Wpis z mikrobloga

#ama z Masą to kontrowersyjny temat. Padło dużo oskarżeń pod tytułem "promowanie bandyty" i "sprawianie przykrości ofiarom". Zakładam że co niektórzy z tzw. ławy oburzonych to hipokryci którzy kartkowali książki z serii "Masa o..." i siedzieli cicho dopóki się ta gównoburza nie rozkręciła. Historia z autostopowiczką jest mi znana od czasu kiedy wyczytałem ją w książce i do dzisiaj nie widziałem oburzenia w związku z tą historią. Gdzie wtedy byli ci ludzie którzy wklejają obrazki "stop making stupid people famous", itd.? Nie bronię tutaj Białka ani nikogo innego tylko śmieje się z głupoty wielu wykopków. Gdzie byliście kiedy książka pt. "Masa o kobietach polskiej mafii" w której znajduje się historia o nieszczęsnej autostopowiczce stawała się bestsellerem w Polsce i zdobyła tytuł najlepiej sprzedającej się książki w 2014 roku?

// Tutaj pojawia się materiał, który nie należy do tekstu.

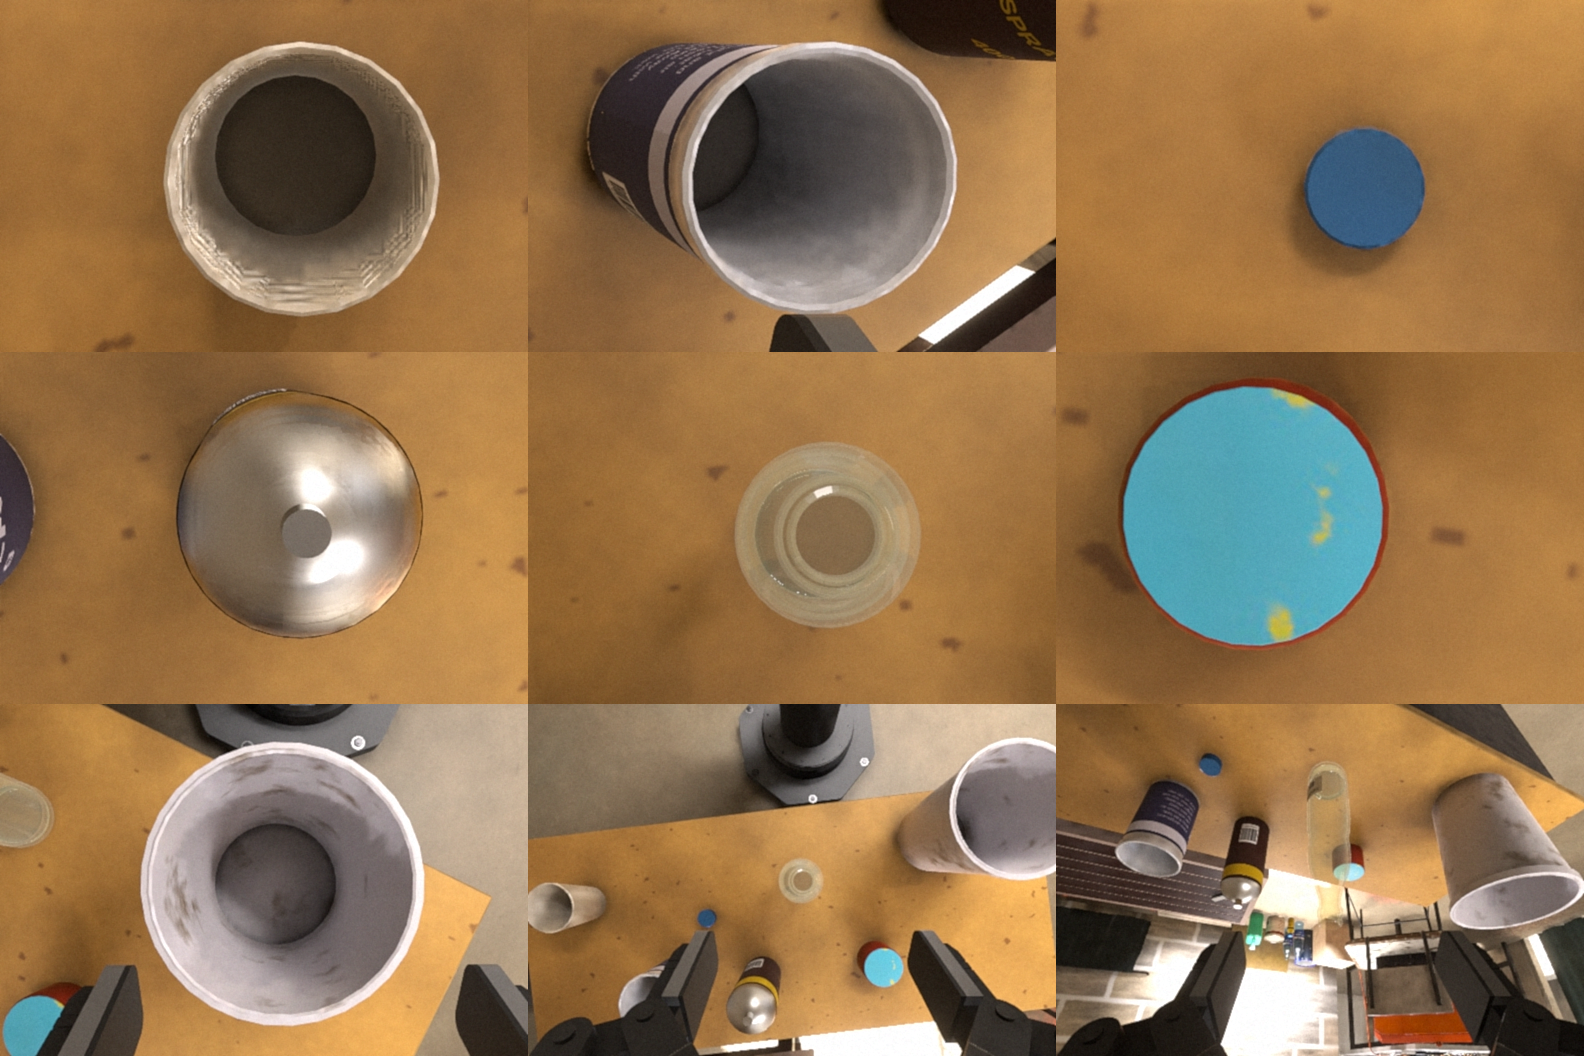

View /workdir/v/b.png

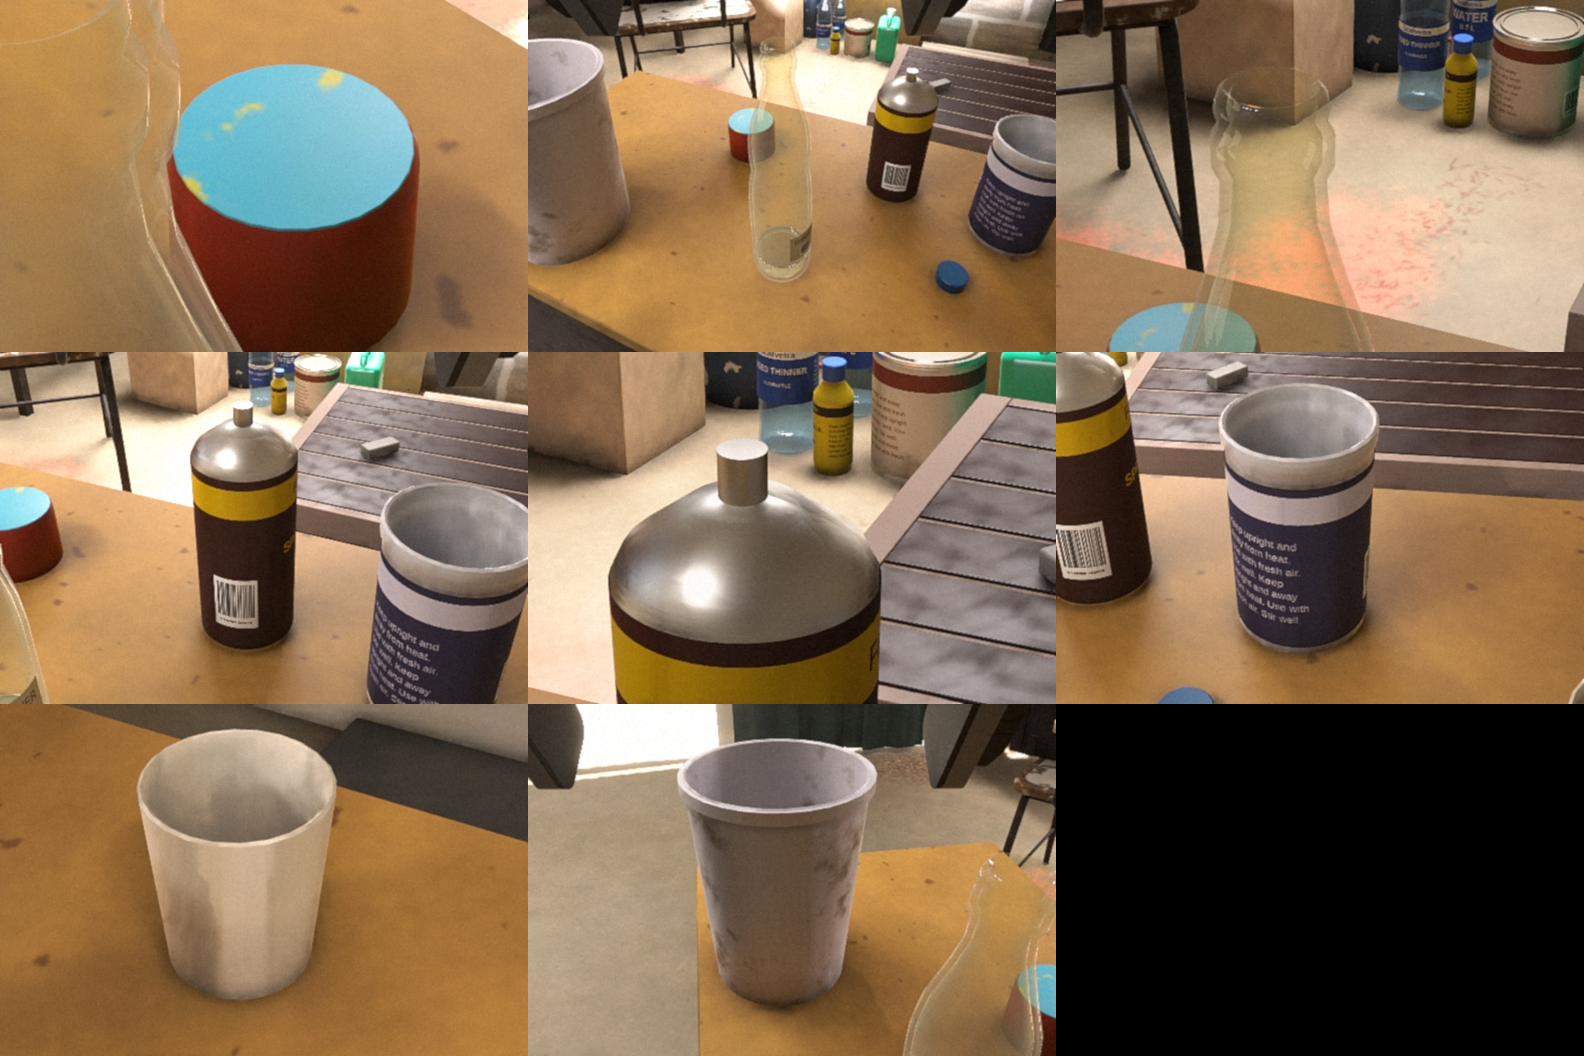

Przecież Wykop to pryszcz przy tym, szczególnie to #ama gdzie gówno zostało powiedziane. Wniosek jest prosty. Wykopki tak troszczące się o innych reagują wtedy kiedy sra się na ich podwórku. Pamiętajcie, waszym milczeniem jako polskie społeczeństwo doprowadziliście do tego że opłaca się tu robić #ama z Masą.

#oswiadczenie #afera #ama #masa #neuropa #4konserwy #moderacja
  • 4
  • Odpowiedz
Wykopki tak troszczące się o innych reagują wtedy kiedy sra się na ich podwórku.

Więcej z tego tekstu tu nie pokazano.